Paid vs Unpaid and the DOL Test
The single most important decision when hiring a marketing intern is whether to pay them, because it determines which legal rules apply. A paid intern is a non-exempt employee, simple and safe. An unpaid intern at a for-profit company is only lawful if the intern is the primary beneficiary, judged by the DOL seven-factor test.
1
No expectation of compensation. Any promise of pay, express or implied, suggests the intern is an employee.
2
Training similar to an educational environment, including hands-on training like a school would provide.
3
Tied to the intern's formal education through integrated coursework or academic credit.
4
Accommodates the intern's academic commitments and corresponds to the academic calendar.
5
Limited in duration to the period in which the internship provides beneficial learning.
6
Complements, rather than displaces, the work of paid employees while providing significant educational benefit.
7
No entitlement to a paid job at the conclusion of the internship.
No Single Factor Decides It
Since January 2018, the Department of Labor uses a flexible seven-factor primary beneficiary test (Fact Sheet #71) to decide whether an unpaid intern at a for-profit employer is really an employee. No single factor is determinative; it is decided case by case. If the employer is the primary beneficiary, the intern is owed minimum wage and overtime. This is general information, not legal advice.
Internship Compliance for Employers
Beyond the paid-versus-unpaid decision, a few compliance points protect a smaller employer hiring its first or next intern: the non-exempt status of paid interns, documenting the educational structure of unpaid ones, and state rules that can be stricter than federal law.
Paid interns are non-exempt employees
The simplest path, and the safest, is to pay the intern. A paid marketing intern is a non-exempt employee under the Fair Labor Standards Act, entitled to at least the minimum wage and to overtime at one and a half times the regular rate for hours worked over 40 in a workweek. Market data puts marketing intern pay around 17 dollars an hour nationally, which keeps it affordable for a smaller company while removing the legal uncertainty that surrounds unpaid internships. If you are unsure whether your internship can lawfully be unpaid, paying the intern hourly resolves the question. This is general information, not legal advice.
Unpaid interns must pass the primary beneficiary test
At a for-profit company, an unpaid internship is only lawful if the intern, not the employer, is the primary beneficiary of the relationship. Since January 2018, the Department of Labor has used a flexible seven-factor test (Fact Sheet #71), and no single factor is decisive. The internship is most defensible when it is tied to academic credit, structured as genuine learning, limited in duration, and does not displace paid staff. The for-profit presumption is that a worker is an employee, so a free-labor internship that mainly benefits the company is almost always a violation. If the employer is the primary beneficiary, the intern is owed minimum wage and overtime. This is general information, not legal advice.

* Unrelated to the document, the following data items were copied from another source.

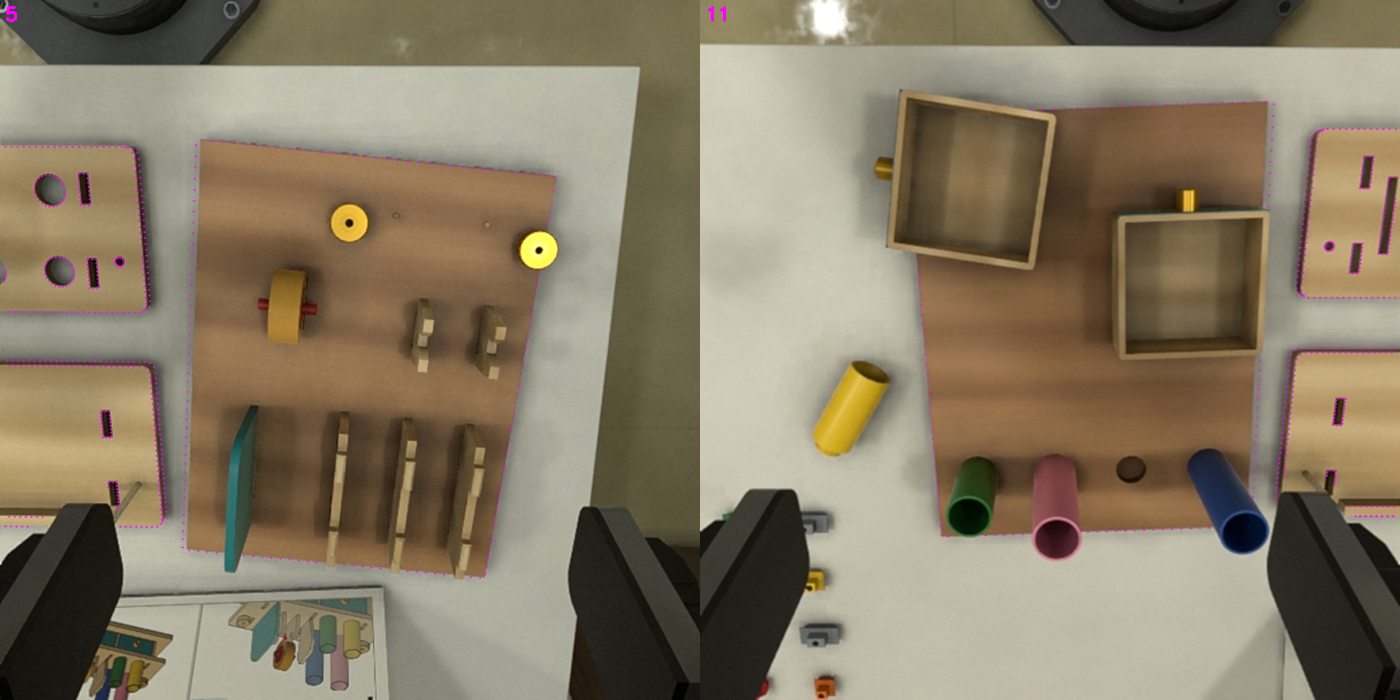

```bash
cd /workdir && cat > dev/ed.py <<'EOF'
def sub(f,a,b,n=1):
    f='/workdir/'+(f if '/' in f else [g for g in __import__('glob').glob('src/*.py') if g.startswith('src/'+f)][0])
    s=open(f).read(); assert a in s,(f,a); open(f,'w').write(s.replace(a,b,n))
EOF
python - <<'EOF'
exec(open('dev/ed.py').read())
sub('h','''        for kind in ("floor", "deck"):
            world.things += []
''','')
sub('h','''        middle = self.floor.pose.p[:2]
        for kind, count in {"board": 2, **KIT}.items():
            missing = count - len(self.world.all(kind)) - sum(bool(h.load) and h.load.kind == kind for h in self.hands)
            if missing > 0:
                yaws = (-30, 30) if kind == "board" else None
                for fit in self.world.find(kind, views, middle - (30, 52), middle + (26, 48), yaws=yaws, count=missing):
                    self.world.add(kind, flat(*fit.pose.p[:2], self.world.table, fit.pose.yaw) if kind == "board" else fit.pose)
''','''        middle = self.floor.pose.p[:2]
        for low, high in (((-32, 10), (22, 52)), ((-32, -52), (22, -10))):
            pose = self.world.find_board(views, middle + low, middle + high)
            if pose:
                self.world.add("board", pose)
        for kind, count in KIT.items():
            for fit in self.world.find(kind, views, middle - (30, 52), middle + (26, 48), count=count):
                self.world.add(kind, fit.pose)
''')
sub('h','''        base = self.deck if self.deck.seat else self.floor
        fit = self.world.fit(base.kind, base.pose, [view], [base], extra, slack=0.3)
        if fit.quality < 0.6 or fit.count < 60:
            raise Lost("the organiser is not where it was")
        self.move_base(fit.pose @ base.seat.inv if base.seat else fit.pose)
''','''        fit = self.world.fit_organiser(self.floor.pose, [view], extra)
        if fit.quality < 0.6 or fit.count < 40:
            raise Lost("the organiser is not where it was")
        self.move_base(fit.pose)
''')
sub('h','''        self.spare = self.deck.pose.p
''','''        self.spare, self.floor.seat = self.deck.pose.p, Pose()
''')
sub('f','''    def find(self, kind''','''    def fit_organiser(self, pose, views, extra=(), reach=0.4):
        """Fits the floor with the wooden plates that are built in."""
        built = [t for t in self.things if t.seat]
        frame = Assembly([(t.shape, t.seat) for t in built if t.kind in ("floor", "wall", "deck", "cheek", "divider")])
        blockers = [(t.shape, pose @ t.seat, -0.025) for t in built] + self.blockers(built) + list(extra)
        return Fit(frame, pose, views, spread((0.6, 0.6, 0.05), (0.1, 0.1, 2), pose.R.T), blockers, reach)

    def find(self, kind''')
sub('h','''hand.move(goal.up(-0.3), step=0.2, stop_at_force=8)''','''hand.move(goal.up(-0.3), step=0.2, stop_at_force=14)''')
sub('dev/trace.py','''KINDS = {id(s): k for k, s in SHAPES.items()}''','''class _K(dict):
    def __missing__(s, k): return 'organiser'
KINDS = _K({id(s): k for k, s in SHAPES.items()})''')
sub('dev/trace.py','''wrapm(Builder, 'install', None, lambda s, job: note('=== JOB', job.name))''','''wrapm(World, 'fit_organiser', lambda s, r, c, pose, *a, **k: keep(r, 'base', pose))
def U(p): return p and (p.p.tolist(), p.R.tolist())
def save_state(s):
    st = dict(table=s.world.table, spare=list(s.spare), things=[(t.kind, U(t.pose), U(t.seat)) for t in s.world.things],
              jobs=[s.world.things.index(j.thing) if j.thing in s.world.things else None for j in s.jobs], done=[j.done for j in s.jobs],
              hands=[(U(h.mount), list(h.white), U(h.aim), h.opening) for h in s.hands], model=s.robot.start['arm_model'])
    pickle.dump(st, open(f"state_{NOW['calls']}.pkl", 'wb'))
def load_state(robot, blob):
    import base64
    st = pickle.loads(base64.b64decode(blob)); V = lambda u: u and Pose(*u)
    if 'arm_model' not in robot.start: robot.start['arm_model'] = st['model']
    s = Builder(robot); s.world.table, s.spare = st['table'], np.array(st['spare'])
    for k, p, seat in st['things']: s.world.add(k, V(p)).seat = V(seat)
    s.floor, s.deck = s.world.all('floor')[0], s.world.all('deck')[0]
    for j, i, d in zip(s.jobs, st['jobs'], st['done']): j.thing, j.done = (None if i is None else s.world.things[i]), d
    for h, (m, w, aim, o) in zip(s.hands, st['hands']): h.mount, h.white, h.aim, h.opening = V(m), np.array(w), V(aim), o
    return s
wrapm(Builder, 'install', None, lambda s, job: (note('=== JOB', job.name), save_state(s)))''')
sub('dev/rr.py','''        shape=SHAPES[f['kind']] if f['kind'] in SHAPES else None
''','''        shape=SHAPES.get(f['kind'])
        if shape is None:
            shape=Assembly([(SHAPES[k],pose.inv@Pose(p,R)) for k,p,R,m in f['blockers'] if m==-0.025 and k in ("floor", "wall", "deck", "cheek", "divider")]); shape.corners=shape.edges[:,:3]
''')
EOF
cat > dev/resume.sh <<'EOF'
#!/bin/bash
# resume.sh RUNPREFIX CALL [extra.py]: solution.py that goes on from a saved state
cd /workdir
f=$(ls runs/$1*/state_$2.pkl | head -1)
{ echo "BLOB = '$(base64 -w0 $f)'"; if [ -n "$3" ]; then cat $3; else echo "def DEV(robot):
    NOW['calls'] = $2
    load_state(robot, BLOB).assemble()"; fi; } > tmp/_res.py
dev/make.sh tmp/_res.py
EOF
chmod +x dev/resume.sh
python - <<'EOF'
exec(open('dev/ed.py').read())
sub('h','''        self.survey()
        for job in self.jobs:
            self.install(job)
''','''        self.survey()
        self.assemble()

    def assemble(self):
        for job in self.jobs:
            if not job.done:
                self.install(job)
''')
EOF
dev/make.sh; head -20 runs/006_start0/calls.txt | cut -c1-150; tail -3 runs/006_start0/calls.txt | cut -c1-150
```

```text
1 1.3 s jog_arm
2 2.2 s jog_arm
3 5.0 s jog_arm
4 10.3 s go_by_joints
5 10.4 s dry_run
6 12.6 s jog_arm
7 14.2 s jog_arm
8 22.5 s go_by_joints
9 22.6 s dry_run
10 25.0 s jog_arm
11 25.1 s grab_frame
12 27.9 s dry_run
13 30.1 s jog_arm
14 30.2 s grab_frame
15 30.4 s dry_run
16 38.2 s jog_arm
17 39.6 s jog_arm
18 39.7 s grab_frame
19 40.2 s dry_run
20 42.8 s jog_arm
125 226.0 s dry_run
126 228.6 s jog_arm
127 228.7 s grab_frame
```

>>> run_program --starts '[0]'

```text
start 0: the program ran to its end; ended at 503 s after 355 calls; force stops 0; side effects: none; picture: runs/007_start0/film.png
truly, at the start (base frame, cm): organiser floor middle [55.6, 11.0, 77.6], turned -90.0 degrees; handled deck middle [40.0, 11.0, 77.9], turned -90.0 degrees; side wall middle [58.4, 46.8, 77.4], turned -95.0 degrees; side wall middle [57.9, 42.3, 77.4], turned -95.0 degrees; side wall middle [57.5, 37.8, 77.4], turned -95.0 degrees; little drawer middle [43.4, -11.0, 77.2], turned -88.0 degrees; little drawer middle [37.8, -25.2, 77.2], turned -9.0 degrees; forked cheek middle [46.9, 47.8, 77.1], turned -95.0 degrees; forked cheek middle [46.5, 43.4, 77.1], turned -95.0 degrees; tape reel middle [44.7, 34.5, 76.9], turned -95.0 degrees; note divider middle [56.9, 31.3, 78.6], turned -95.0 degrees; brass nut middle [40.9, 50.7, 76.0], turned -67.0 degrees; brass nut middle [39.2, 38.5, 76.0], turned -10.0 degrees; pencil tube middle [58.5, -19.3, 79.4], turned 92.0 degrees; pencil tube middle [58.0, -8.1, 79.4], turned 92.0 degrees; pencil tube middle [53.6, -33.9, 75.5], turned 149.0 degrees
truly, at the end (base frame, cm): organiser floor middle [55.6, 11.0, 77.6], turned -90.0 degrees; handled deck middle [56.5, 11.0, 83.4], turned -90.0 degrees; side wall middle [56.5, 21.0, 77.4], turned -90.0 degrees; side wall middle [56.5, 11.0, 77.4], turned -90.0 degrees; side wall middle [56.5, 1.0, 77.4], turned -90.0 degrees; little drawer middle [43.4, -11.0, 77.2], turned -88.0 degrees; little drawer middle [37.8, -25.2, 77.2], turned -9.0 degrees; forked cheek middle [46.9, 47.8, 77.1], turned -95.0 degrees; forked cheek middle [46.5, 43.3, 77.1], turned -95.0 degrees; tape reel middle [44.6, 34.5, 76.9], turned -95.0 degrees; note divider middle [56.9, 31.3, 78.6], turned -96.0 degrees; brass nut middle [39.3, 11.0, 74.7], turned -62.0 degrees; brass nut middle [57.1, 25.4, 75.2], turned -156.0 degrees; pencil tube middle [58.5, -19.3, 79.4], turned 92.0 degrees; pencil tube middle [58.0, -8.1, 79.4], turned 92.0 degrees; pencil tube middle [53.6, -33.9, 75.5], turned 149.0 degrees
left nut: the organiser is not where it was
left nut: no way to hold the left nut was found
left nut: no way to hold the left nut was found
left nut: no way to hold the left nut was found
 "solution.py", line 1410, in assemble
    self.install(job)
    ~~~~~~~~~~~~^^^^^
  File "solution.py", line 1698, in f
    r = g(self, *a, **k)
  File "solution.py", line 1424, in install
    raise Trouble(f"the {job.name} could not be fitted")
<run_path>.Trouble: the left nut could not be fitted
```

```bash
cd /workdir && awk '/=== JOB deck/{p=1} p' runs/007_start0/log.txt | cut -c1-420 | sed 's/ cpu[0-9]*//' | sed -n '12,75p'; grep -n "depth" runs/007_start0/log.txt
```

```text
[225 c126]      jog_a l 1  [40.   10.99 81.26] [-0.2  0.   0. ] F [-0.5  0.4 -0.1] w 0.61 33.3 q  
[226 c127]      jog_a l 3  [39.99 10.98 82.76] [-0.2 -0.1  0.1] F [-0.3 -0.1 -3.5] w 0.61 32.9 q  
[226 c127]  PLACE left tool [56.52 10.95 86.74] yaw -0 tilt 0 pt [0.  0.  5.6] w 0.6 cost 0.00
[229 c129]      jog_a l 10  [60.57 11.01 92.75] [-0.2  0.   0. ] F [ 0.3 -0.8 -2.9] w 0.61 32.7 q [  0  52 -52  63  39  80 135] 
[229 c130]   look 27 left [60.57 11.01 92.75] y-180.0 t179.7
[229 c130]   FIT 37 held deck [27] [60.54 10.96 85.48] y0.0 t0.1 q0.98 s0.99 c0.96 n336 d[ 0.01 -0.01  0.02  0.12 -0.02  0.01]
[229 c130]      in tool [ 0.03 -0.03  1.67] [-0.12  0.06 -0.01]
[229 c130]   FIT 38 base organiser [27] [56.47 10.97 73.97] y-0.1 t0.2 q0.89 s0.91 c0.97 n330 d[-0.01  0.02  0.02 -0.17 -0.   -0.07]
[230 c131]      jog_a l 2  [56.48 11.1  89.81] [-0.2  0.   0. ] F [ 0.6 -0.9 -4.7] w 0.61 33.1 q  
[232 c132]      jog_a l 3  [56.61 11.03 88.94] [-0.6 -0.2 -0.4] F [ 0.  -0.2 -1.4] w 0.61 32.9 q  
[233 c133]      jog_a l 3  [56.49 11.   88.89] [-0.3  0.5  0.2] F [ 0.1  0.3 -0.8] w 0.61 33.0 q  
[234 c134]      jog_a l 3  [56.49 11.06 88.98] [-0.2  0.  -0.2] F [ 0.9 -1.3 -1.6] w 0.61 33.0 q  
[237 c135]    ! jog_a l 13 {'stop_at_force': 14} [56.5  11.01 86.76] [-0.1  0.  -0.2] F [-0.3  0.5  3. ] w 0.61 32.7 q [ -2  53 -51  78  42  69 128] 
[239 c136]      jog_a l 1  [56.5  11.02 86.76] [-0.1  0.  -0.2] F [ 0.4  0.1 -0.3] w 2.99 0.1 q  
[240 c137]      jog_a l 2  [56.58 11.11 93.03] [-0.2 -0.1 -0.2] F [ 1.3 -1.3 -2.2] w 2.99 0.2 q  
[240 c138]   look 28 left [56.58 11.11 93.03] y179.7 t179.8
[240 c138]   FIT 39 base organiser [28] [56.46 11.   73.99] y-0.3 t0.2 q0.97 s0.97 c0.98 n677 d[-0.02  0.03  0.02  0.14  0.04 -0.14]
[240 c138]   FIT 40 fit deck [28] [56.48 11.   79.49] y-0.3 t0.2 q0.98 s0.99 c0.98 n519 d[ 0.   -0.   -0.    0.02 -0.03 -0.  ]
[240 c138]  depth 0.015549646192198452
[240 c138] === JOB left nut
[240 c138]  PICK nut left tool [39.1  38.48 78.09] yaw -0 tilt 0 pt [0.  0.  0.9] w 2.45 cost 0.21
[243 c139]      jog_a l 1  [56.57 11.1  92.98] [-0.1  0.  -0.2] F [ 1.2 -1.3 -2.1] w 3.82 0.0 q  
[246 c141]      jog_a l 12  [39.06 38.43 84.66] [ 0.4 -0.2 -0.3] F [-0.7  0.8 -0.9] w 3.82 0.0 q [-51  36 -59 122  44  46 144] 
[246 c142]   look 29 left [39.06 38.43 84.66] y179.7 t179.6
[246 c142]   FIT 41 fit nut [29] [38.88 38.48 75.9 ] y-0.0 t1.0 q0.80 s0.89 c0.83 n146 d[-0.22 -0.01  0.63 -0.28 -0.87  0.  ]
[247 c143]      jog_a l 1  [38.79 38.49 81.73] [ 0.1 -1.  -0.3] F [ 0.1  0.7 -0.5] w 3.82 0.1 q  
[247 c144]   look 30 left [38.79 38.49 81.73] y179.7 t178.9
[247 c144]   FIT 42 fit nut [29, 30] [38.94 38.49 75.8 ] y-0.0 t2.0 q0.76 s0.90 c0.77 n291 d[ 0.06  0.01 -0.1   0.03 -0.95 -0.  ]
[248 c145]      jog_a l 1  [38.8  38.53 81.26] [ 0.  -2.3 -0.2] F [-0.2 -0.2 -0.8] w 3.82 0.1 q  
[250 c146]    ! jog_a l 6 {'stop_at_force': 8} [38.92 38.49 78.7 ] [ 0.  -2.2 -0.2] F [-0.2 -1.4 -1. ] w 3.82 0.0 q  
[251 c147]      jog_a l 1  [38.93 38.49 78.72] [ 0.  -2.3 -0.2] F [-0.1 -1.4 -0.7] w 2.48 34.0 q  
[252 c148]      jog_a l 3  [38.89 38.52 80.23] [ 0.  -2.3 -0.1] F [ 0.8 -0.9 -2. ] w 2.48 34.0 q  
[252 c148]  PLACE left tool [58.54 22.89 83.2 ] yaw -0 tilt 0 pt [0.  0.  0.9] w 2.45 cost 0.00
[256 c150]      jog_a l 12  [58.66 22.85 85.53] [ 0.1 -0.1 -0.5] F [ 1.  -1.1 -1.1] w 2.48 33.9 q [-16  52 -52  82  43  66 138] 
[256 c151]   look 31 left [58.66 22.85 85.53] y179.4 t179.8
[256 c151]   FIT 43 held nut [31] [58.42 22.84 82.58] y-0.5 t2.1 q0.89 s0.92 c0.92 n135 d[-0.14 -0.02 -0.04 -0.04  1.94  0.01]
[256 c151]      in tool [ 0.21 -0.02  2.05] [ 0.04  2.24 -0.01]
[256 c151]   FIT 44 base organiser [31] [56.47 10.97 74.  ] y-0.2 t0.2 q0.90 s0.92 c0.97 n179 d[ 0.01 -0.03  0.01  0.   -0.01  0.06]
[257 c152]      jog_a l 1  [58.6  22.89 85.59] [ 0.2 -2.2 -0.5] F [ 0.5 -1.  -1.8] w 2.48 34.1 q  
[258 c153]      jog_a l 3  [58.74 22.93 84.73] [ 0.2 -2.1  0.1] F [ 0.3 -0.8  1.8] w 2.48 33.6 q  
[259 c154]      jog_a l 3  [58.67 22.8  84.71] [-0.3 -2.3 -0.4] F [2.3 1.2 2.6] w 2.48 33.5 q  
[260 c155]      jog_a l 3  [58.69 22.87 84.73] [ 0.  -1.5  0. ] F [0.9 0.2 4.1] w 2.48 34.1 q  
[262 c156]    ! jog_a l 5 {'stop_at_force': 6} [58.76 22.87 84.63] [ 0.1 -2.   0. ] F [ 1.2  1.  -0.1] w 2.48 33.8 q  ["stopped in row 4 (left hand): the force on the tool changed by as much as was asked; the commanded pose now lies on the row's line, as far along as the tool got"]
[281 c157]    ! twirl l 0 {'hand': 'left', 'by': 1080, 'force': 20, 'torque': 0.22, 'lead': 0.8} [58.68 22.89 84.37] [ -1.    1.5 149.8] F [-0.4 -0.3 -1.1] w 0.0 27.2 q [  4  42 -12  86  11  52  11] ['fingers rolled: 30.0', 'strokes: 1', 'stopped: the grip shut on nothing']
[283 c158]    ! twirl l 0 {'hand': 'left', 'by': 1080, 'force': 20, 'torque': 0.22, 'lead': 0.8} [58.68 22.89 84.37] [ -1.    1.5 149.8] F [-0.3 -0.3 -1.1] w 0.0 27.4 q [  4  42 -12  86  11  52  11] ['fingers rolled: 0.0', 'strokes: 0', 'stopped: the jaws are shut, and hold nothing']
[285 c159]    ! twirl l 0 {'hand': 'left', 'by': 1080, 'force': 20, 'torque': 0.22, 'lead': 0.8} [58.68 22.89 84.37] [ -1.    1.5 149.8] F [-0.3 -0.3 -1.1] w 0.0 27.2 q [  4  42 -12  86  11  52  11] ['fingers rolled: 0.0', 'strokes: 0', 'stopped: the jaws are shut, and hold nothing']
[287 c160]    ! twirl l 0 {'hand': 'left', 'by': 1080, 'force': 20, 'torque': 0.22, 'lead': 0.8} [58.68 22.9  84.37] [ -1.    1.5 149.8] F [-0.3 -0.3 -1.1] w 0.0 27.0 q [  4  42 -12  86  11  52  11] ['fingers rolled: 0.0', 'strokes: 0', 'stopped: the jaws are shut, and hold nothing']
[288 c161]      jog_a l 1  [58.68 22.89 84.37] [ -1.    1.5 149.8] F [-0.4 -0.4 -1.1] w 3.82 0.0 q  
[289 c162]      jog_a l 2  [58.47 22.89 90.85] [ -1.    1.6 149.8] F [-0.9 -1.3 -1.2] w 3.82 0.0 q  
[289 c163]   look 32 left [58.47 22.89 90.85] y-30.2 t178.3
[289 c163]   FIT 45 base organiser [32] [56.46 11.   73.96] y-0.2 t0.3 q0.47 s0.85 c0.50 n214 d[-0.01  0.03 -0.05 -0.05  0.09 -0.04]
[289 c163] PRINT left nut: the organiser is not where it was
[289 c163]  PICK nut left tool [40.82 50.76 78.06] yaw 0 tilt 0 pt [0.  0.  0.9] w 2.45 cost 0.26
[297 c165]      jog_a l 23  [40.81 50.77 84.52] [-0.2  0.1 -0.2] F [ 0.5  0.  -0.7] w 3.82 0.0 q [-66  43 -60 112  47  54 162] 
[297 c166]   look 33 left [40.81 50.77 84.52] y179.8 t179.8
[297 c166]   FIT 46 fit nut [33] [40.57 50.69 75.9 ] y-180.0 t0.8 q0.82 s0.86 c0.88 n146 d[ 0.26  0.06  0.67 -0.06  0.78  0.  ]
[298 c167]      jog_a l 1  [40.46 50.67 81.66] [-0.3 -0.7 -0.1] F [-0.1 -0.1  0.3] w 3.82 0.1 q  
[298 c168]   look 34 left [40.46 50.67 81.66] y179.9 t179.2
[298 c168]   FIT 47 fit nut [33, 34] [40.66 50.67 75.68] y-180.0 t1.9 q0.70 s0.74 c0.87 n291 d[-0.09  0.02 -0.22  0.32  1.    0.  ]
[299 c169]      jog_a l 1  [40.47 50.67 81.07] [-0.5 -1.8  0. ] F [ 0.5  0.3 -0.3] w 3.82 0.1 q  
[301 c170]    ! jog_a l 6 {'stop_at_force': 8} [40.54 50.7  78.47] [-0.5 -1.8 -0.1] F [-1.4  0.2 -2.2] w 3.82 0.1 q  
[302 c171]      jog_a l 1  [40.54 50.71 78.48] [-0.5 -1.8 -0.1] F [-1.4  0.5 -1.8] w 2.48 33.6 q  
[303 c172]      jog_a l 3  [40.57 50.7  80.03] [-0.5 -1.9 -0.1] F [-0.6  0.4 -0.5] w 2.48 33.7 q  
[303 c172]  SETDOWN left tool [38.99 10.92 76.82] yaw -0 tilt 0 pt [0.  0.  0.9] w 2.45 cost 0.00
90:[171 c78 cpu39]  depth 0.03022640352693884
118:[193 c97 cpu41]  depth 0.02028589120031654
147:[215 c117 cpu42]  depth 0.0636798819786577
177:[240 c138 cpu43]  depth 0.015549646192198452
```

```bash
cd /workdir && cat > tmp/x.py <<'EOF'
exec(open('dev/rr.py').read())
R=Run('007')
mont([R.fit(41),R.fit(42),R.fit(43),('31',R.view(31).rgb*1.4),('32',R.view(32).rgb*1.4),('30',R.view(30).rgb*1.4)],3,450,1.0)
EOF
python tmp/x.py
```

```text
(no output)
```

Document the educational structure
Whether an internship is paid or unpaid, documenting the structure protects the company. For an unpaid role, that means writing down how the internship ties to the intern's education, what they will learn, the limited duration, and the fact that there is no promise of a paid job, the same elements the primary beneficiary test weighs. Structured training, a clear learning plan, and a signed internship agreement that states the unpaid, educational nature all help show the intern is the primary beneficiary. This documentation is exactly what a structured onboarding process produces as a byproduct. This is general information, not legal advice.
State rules can be stricter
Federal law is the floor, not the ceiling. Several states add their own requirements and protections for interns. California, New York, Illinois, Oregon, and the District of Columbia extend anti-harassment and anti-discrimination protections to unpaid interns even though they are not technically employees, and California layers additional educational-purpose requirements onto the federal test and applies a stricter state standard. State minimum wages also apply to paid interns and can be well above the federal rate. Check the rules in your state before posting an internship, especially an unpaid one, and treat the federal test as the minimum. This is general information, not legal advice.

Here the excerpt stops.